Dick is correct. I implied something in my original posting that was not true. I've changed the wording of the posting so hopefully it is now clear.
As Dick notes, in Alice a while is always evaluated at the
start of a loop. You can see this in the example by making the default test value zero instead of one - in that case the gun never fires. If the default is one, the gun just continues to fire since the test is never made again due to the infinite loop.
An interesting test is if you leave the default test value at one but reset to zero before enlarging the cone. In this case, whether the while is evaluated first seems to depend on it's position in the program. If the while block is first, the gun fires - if not, it doesn't. Don't know that I have seen this documented - can anyone give a reference?

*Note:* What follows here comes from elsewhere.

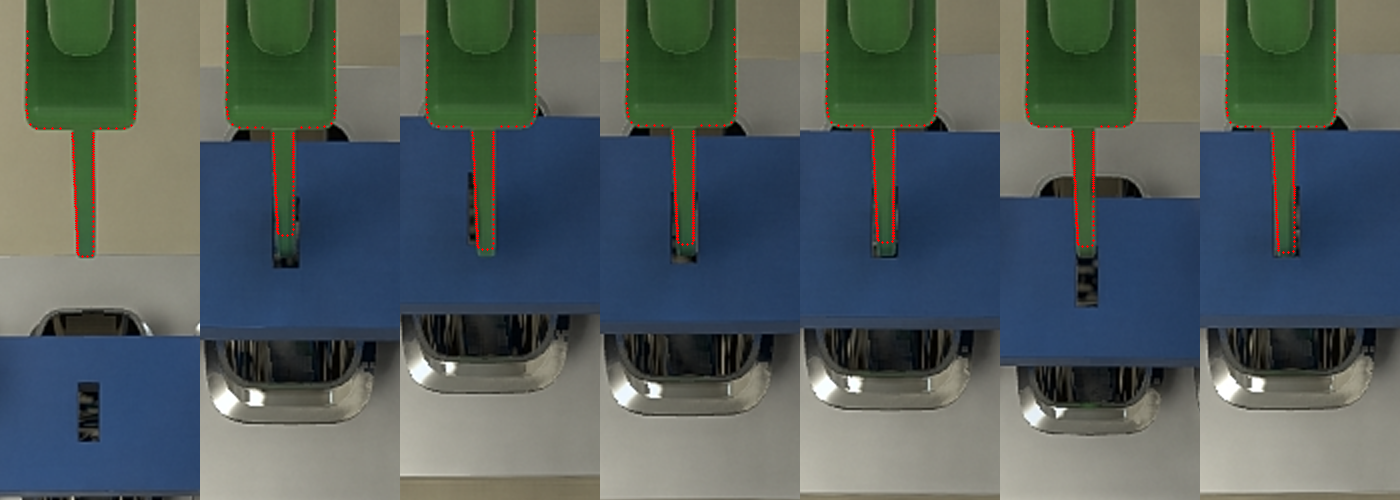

Also, as an aside, many languages have an "until" function which actually goes through the loop block once before making its test and then evaluates the test condition at the end of each execution of the block. This sounds a little like what Dick describes as a "do-while." Regardless of the name, this is not supported in Alice.
As a final, mostly historical note, one of the reasons I answered the original question was that the "while" and "until" constructs are relatively new additions to programming languages (though they still have been around probably since before the majority of forum members were born

). They were a very useful addition - but because they were "add-ons", there was not a lot of consistancy in either naming or positioning of the conditional test at first - and this has stayed around long enough that beginning programmers may just avoid them because of these inconsistancies. I believe Alice does follow the current standards for the While statement - but since no language
specification for Alice is available (a major lack IMO), I can't say for sure.